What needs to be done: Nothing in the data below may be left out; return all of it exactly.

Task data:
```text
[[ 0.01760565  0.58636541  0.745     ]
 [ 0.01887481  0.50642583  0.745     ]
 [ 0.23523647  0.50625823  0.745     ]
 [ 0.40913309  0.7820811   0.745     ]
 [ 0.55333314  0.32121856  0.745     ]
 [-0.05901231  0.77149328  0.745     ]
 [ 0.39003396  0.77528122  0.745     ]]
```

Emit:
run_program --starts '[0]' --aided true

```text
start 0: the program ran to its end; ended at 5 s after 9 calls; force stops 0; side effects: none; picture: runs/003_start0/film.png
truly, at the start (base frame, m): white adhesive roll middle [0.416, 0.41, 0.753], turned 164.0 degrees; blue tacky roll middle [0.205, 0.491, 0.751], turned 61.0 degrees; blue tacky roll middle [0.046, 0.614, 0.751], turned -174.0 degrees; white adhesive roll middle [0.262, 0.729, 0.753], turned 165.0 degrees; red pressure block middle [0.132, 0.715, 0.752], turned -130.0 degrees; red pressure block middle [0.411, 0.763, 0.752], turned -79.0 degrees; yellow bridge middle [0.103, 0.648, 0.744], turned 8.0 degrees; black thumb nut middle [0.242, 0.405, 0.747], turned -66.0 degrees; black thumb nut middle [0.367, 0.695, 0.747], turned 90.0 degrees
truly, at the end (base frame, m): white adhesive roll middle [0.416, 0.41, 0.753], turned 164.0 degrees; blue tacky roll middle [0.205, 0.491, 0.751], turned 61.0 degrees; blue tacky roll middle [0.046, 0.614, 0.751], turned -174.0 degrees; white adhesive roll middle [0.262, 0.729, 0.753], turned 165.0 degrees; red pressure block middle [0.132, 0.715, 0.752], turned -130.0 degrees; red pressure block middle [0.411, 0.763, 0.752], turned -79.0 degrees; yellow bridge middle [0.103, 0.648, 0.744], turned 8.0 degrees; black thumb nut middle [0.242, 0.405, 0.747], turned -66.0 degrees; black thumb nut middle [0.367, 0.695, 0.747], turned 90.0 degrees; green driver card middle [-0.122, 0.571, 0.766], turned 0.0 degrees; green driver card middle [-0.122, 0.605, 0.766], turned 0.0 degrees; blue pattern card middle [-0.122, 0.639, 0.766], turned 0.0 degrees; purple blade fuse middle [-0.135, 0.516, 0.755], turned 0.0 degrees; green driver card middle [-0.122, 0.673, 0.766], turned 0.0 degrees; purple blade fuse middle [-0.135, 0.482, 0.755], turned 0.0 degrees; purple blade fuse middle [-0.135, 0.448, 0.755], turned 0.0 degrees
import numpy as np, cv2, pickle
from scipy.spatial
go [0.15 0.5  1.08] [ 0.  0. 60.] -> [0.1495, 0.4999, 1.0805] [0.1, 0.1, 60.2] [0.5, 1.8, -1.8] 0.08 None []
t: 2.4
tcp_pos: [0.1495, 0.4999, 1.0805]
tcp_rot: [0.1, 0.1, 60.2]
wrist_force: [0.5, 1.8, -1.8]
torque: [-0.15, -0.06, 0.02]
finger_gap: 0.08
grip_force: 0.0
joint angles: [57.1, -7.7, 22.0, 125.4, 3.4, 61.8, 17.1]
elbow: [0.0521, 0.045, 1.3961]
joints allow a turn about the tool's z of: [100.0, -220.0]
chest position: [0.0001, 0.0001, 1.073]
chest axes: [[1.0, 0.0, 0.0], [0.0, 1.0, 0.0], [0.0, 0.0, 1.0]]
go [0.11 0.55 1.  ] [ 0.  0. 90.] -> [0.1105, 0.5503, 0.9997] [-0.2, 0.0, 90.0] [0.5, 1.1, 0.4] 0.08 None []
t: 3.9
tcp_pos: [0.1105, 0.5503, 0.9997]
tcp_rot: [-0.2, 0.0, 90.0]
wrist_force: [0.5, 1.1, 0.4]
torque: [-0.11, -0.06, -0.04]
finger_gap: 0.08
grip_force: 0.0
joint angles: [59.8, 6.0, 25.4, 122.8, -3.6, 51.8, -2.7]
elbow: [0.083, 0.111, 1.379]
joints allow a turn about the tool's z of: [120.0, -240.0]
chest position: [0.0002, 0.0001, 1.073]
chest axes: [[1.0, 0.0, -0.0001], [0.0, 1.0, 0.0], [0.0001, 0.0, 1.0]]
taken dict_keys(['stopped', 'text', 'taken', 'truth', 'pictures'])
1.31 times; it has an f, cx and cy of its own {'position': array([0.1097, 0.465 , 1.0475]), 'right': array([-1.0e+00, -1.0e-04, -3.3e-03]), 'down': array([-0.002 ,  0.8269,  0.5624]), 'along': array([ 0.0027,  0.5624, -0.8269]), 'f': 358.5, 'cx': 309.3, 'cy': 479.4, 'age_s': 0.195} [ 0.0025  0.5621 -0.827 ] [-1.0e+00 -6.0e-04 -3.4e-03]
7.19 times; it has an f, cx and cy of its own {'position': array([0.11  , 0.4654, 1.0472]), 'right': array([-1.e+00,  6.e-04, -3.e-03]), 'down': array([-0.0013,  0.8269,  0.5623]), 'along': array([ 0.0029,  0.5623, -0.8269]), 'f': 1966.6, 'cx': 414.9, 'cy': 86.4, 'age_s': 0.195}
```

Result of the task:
```text
[[ 0.01760565  0.58636541  0.745     ]
 [ 0.01887481  0.50642583  0.745     ]
 [ 0.23523647  0.50625823  0.745     ]
 [ 0.40913309  0.7820811   0.745     ]
 [ 0.55333314  0.32121856  0.745     ]
 [-0.05901231  0.77149328  0.745     ]
 [ 0.39003396  0.77528122  0.745     ]]
```

Emit:
run_program --starts '[0]' --aided true

```text
start 0: the program ran to its end; ended at 5 s after 9 calls; force stops 0; side effects: none; picture: runs/003_start0/film.png
truly, at the start (base frame, m): white adhesive roll middle [0.416, 0.41, 0.753], turned 164.0 degrees; blue tacky roll middle [0.205, 0.491, 0.751], turned 61.0 degrees; blue tacky roll middle [0.046, 0.614, 0.751], turned -174.0 degrees; white adhesive roll middle [0.262, 0.729, 0.753], turned 165.0 degrees; red pressure block middle [0.132, 0.715, 0.752], turned -130.0 degrees; red pressure block middle [0.411, 0.763, 0.752], turned -79.0 degrees; yellow bridge middle [0.103, 0.648, 0.744], turned 8.0 degrees; black thumb nut middle [0.242, 0.405, 0.747], turned -66.0 degrees; black thumb nut middle [0.367, 0.695, 0.747], turned 90.0 degrees
truly, at the end (base frame, m): white adhesive roll middle [0.416, 0.41, 0.753], turned 164.0 degrees; blue tacky roll middle [0.205, 0.491, 0.751], turned 61.0 degrees; blue tacky roll middle [0.046, 0.614, 0.751], turned -174.0 degrees; white adhesive roll middle [0.262, 0.729, 0.753], turned 165.0 degrees; red pressure block middle [0.132, 0.715, 0.752], turned -130.0 degrees; red pressure block middle [0.411, 0.763, 0.752], turned -79.0 degrees; yellow bridge middle [0.103, 0.648, 0.744], turned 8.0 degrees; black thumb nut middle [0.242, 0.405, 0.747], turned -66.0 degrees; black thumb nut middle [0.367, 0.695, 0.747], turned 90.0 degrees; green driver card middle [-0.122, 0.571, 0.766], turned 0.0 degrees; green driver card middle [-0.122, 0.605, 0.766], turned 0.0 degrees; blue pattern card middle [-0.122, 0.639, 0.766], turned 0.0 degrees; purple blade fuse middle [-0.135, 0.516, 0.755], turned 0.0 degrees; green driver card middle [-0.122, 0.673, 0.766], turned 0.0 degrees; purple blade fuse middle [-0.135, 0.482, 0.755], turned 0.0 degrees; purple blade fuse middle [-0.135, 0.448, 0.755], turned 0.0 degrees
import numpy as np, cv2, pickle
from scipy.spatial
go [0.15 0.5  1.08] [ 0.  0. 60.] -> [0.1495, 0.4999, 1.0805] [0.1, 0.1, 60.2] [0.5, 1.8, -1.8] 0.08 None []
t: 2.4
tcp_pos: [0.1495, 0.4999, 1.0805]
tcp_rot: [0.1, 0.1, 60.2]
wrist_force: [0.5, 1.8, -1.8]
torque: [-0.15, -0.06, 0.02]
finger_gap: 0.08
grip_force: 0.0
joint angles: [57.1, -7.7, 22.0, 125.4, 3.4, 61.8, 17.1]
elbow: [0.0521, 0.045, 1.3961]
joints allow a turn about the tool's z of: [100.0, -220.0]
chest position: [0.0001, 0.0001, 1.073]
chest axes: [[1.0, 0.0, 0.0], [0.0, 1.0, 0.0], [0.0, 0.0, 1.0]]
go [0.11 0.55 1.  ] [ 0.  0. 90.] -> [0.1105, 0.5503, 0.9997] [-0.2, 0.0, 90.0] [0.5, 1.1, 0.4] 0.08 None []
t: 3.9
tcp_pos: [0.1105, 0.5503, 0.9997]
tcp_rot: [-0.2, 0.0, 90.0]
wrist_force: [0.5, 1.1, 0.4]
torque: [-0.11, -0.06, -0.04]
finger_gap: 0.08
grip_force: 0.0
joint angles: [59.8, 6.0, 25.4, 122.8, -3.6, 51.8, -2.7]
elbow: [0.083, 0.111, 1.379]
joints allow a turn about the tool's z of: [120.0, -240.0]
chest position: [0.0002, 0.0001, 1.073]
chest axes: [[1.0, 0.0, -0.0001], [0.0, 1.0, 0.0], [0.0001, 0.0, 1.0]]
taken dict_keys(['stopped', 'text', 'taken', 'truth', 'pictures'])
1.31 times; it has an f, cx and cy of its own {'position': array([0.1097, 0.465 , 1.0475]), 'right': array([-1.0e+00, -1.0e-04, -3.3e-03]), 'down': array([-0.002 ,  0.8269,  0.5624]), 'along': array([ 0.0027,  0.5624, -0.8269]), 'f': 358.5, 'cx': 309.3, 'cy': 479.4, 'age_s': 0.195} [ 0.0025  0.5621 -0.827 ] [-1.0e+00 -6.0e-04 -3.4e-03]
7.19 times; it has an f, cx and cy of its own {'position': array([0.11  , 0.4654, 1.0472]), 'right': array([-1.e+00,  6.e-04, -3.e-03]), 'down': array([-0.0013,  0.8269,  0.5623]), 'along': array([ 0.0029,  0.5623, -0.8269]), 'f': 1966.6, 'cx': 414.9, 'cy': 86.4, 'age_s': 0.195}
```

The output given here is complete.